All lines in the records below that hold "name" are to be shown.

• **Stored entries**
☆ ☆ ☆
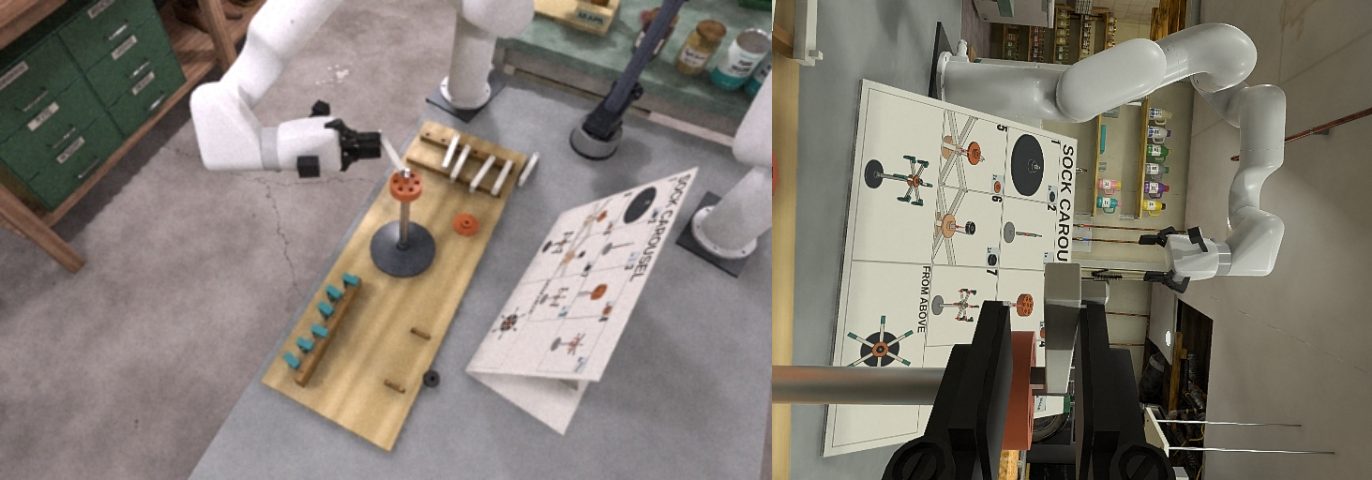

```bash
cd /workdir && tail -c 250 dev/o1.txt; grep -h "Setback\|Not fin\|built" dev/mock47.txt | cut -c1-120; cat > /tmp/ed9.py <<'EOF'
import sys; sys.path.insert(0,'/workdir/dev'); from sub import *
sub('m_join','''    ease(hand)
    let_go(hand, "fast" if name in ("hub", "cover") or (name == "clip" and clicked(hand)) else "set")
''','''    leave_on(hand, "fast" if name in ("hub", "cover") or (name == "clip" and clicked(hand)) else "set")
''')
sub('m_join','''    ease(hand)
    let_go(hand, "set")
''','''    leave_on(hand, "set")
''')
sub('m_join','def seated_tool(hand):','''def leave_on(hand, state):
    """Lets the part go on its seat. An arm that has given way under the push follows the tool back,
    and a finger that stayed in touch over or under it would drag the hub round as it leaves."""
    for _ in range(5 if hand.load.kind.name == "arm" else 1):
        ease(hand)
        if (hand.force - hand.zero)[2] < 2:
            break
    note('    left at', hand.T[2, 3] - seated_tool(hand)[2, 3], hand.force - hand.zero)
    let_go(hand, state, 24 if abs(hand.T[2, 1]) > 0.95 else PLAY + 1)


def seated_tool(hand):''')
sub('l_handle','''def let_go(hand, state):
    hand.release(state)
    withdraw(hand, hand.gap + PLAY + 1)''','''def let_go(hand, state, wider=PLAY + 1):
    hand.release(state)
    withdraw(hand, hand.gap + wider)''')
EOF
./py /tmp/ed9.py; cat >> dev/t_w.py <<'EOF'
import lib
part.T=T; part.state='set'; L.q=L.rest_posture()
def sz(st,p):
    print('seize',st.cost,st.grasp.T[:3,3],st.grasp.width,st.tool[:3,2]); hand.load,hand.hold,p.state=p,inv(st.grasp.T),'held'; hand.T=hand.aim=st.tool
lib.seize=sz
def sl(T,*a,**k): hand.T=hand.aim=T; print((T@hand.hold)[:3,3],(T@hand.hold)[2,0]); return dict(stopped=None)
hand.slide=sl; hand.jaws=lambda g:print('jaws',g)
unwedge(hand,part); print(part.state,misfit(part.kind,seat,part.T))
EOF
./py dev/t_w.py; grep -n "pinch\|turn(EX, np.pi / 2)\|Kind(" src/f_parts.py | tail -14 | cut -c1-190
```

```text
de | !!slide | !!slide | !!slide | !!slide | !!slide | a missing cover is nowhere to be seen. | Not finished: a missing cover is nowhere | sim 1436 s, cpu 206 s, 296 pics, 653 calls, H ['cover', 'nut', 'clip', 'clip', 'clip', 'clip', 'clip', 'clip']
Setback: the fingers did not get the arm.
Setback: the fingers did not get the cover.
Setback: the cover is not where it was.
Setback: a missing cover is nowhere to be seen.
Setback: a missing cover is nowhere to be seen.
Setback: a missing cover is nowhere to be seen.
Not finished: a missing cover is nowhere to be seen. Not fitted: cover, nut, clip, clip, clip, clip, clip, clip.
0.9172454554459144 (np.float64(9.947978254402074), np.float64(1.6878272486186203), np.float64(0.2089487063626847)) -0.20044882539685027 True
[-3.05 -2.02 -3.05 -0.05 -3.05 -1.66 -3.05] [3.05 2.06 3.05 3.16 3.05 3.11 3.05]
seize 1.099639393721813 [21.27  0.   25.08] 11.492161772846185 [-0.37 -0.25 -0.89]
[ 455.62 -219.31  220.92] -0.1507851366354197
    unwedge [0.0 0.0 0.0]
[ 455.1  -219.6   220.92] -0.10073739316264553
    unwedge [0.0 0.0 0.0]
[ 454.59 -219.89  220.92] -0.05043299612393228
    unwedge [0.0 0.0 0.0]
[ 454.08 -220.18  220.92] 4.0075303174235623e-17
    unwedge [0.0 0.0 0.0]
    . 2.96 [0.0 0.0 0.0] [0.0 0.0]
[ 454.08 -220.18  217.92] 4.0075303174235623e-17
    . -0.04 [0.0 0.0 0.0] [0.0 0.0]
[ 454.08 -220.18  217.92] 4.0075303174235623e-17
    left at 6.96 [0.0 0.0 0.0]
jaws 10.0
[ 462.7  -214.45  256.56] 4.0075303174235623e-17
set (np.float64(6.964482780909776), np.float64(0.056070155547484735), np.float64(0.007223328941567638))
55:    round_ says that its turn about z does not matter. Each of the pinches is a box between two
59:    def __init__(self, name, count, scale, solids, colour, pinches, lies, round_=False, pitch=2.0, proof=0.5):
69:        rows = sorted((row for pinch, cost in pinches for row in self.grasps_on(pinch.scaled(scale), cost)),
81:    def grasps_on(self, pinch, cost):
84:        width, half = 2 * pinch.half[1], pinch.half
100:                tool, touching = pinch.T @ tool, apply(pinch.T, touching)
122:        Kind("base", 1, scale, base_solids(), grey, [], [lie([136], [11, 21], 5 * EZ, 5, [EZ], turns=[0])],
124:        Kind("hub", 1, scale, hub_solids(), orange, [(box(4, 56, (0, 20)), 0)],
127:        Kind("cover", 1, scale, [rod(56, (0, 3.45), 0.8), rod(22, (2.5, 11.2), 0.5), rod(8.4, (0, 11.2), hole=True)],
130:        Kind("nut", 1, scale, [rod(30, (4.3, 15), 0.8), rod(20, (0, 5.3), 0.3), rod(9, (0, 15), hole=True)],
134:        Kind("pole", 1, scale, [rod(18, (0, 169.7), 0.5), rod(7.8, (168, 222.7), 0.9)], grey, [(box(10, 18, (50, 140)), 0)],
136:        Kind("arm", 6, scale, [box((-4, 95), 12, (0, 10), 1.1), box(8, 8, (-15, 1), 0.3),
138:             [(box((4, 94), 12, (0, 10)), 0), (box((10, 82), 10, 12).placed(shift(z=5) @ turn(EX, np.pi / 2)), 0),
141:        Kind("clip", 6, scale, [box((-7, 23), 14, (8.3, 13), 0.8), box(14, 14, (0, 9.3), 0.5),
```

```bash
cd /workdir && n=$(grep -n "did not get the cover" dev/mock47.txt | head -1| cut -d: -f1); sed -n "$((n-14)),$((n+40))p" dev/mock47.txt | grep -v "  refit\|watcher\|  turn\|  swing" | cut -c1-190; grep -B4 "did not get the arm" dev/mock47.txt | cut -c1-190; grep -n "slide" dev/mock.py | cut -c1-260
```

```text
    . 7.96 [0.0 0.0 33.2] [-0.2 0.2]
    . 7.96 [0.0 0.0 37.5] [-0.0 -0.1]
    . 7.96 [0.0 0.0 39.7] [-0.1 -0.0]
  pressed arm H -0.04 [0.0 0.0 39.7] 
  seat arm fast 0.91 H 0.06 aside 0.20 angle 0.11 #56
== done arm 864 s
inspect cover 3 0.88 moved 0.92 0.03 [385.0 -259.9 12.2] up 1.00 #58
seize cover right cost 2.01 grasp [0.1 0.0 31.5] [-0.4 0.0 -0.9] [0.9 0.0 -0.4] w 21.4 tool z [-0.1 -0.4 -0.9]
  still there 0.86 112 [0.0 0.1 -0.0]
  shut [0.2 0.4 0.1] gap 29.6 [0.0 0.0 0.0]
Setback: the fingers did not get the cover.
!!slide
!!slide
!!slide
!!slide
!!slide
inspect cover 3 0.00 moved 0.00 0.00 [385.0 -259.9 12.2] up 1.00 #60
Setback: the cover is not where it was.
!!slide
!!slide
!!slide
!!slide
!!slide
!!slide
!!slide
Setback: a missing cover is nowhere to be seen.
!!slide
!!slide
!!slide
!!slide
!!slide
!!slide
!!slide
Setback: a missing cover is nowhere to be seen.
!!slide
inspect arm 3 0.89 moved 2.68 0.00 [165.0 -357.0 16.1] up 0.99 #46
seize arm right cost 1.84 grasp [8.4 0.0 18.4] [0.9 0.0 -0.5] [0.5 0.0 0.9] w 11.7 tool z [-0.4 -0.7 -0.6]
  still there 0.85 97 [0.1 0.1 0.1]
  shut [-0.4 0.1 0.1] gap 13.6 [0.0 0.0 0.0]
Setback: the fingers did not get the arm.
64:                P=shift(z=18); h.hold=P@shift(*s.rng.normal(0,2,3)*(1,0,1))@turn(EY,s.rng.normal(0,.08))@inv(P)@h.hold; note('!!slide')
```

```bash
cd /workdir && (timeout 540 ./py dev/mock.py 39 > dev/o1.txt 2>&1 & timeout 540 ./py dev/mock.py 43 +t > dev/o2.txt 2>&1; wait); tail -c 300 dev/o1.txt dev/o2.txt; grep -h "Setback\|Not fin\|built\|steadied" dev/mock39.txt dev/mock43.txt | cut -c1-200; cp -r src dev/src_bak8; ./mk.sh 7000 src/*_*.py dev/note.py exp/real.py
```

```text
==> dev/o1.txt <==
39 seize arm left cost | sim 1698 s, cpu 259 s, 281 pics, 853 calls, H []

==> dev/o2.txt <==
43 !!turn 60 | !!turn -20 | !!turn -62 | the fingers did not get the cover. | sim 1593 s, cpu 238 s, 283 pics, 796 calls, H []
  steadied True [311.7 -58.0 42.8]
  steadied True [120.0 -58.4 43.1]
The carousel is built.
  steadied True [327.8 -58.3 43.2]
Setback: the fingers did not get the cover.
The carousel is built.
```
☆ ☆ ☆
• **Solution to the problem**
    let_go(hand, "fast" if name in ("hub", "cover") or (name == "clip" and clicked(hand)) else "set")
''','''    leave_on(hand, "fast" if name in ("hub", "cover") or (name == "clip" and clicked(hand)) else "set")
    for _ in range(5 if hand.load.kind.name == "arm" else 1):
59:    def __init__(self, name, count, scale, solids, colour, pinches, lies, round_=False, pitch=2.0, proof=0.5):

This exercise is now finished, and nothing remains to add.